Gros, de Sylvain Levey © Corinne François-Denève

 

ƒƒƒ article de Corinne François-Denève

En 1961, quelques semaines après la mort d’Albert Camus, l’actrice Maria Casarès se met en quête d’un endroit à elle : Espagnole exilée, elle éprouve le besoin de s’ancrer, enfin, quelque part en France. Coup de chance : Cher Menteur vient de lui donner de confortables revenus. Elle décide de les investir dans l’achat du domaine de La Vergne, qu’elle n’a vu que sur une photo. Se joint à elle son ami André Schlesser (le fameux « Dadé », fondateur du cabaret de l’Écluse, personnage en soi fascinant, qui disparaît malheureusement un peu du tableau au profit d’amours plus célèbres de Maria Casarès) – il deviendra plus tard son mari et lui donnera la nationalité française. Pendant des années, tous deux investiront leurs cachets dans l’ameublement de cette maison, rapportant les objets chinés dans les brocantes dans leur deux-chevaux. Après ses tournées, Maria Casarès viendra se reposer dans cette maison, briquant, binant, parfois travaillant ses rôles, et mettant au travail tous ses visiteurs, bientôt exténués. À sa mort, en 1996, l’actrice lègue la maison à la commune, Alloue. Cadeau sans doute empoisonné pour un village gros d’une centaine d’habitants – mais le maire de l’époque, Christian Simmoneau, retrousse ses manches, en allant chercher la directrice adjointe du festival d’Avignon, Véronique Charrier, qui va s’employer à préserver le lieu, pour faire honneur aux volontés de Casarès – qui repose d’ailleurs, avec Schlesser, dans le petit cimetière de la commune. D’abord résidence d’artistes, et alors « maison du comédien », mais peu présente sur le territoire, la « Maison Maria Casarès » est désormais une « maison des illustres » et un « centre culturel de rencontre », présidé par Marie-Cécile Zinsou. « Site polyculturel ouvert au rythme des saisons », l’été, la Maison Maria Casarès fait vivre le spectacle vivant dans la Charente limousine, sous la conduite précise et chaleureuse de Matthieu Roy et Johanna Silberstein, respectivement metteur en scène et comédienne, et nouveaux hôtes du lieu. Elle vit aussi l’hiver et au printemps, en particulier grâce au dispositif « jeunes pousses », qui favorise la création émergente.
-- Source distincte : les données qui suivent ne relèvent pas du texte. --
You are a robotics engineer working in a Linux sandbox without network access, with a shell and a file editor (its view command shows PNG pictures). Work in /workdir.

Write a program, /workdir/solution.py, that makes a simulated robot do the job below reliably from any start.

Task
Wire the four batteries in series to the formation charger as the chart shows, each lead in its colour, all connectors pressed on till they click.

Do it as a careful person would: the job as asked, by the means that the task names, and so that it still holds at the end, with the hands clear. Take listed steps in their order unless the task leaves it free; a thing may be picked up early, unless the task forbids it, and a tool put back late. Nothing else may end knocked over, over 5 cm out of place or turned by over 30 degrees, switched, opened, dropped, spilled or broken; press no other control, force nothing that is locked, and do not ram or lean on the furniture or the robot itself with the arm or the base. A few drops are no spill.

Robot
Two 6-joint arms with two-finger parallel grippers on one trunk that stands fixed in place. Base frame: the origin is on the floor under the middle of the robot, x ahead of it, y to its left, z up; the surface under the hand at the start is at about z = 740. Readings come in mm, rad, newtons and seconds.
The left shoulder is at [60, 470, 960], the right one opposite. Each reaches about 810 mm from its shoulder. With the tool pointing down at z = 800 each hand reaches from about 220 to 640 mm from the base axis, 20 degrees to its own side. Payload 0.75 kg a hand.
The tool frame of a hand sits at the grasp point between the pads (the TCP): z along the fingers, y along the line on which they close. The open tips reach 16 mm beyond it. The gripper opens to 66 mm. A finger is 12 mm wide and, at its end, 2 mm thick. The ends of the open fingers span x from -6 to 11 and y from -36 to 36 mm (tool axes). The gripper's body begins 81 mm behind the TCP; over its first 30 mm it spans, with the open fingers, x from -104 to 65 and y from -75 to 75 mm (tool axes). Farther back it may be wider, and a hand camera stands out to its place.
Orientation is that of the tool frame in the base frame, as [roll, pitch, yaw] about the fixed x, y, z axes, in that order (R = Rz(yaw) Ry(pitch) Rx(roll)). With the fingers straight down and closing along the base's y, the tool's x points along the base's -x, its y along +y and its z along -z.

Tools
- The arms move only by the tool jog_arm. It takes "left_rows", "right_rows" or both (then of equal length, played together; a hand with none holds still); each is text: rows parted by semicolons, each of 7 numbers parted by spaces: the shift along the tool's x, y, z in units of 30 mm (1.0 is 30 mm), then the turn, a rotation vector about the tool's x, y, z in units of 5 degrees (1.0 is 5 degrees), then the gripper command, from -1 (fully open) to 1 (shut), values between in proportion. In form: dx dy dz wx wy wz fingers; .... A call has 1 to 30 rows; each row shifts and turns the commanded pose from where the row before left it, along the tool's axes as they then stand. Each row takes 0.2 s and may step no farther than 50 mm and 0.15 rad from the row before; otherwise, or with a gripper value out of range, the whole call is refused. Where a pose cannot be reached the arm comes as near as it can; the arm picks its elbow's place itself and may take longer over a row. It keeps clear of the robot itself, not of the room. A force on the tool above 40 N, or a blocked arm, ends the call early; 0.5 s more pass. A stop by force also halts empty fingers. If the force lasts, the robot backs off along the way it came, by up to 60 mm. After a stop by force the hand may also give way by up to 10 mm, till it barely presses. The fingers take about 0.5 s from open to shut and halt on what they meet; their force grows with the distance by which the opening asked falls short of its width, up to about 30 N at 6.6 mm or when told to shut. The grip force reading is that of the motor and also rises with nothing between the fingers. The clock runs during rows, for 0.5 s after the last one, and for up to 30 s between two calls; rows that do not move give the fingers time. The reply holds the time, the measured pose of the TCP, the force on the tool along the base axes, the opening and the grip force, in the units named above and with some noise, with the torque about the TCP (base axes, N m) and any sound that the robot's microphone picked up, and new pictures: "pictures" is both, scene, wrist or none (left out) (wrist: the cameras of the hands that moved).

Chaque été, ainsi, pendant un mois, à partir de 15 h, est proposée à la « Maison Maria Casarès » une série de spectacles : une visite contée dans la maison, qui garde encore les meubles et les souvenirs de la grande comédienne (en particulier, dans une niche, son Molière, qui côtoie un crâne), où les visiteurs peuvent s’asseoir et écouter la belle correspondance qui s’échange entre Maria Casarès et Albert Camus, puis un goûter-spectacle, suivi d’un apéro-spectacle, tandis que la soirée se clôt par un dîner-spectacle, dehors, sous les arbres et les lampions, à de grandes tablées. Chaque spectacle est suivi, ou précédé, de dégustations de produits du cru : pain d’épices pour le goûter, jus de pomme ou vin pour l’apéro, et délicieux repas de légumes, viandes et fruits de saison pour le dîner. Les maîtres des lieux sont présents, accueillant les spectateurs et les commensaux, appuyés par une armée de bénévoles, dans lesquels on peut même reconnaître, cette année, le si prometteur comédien Thomas Silberstein, qui donc a, aussi, de multiples talents.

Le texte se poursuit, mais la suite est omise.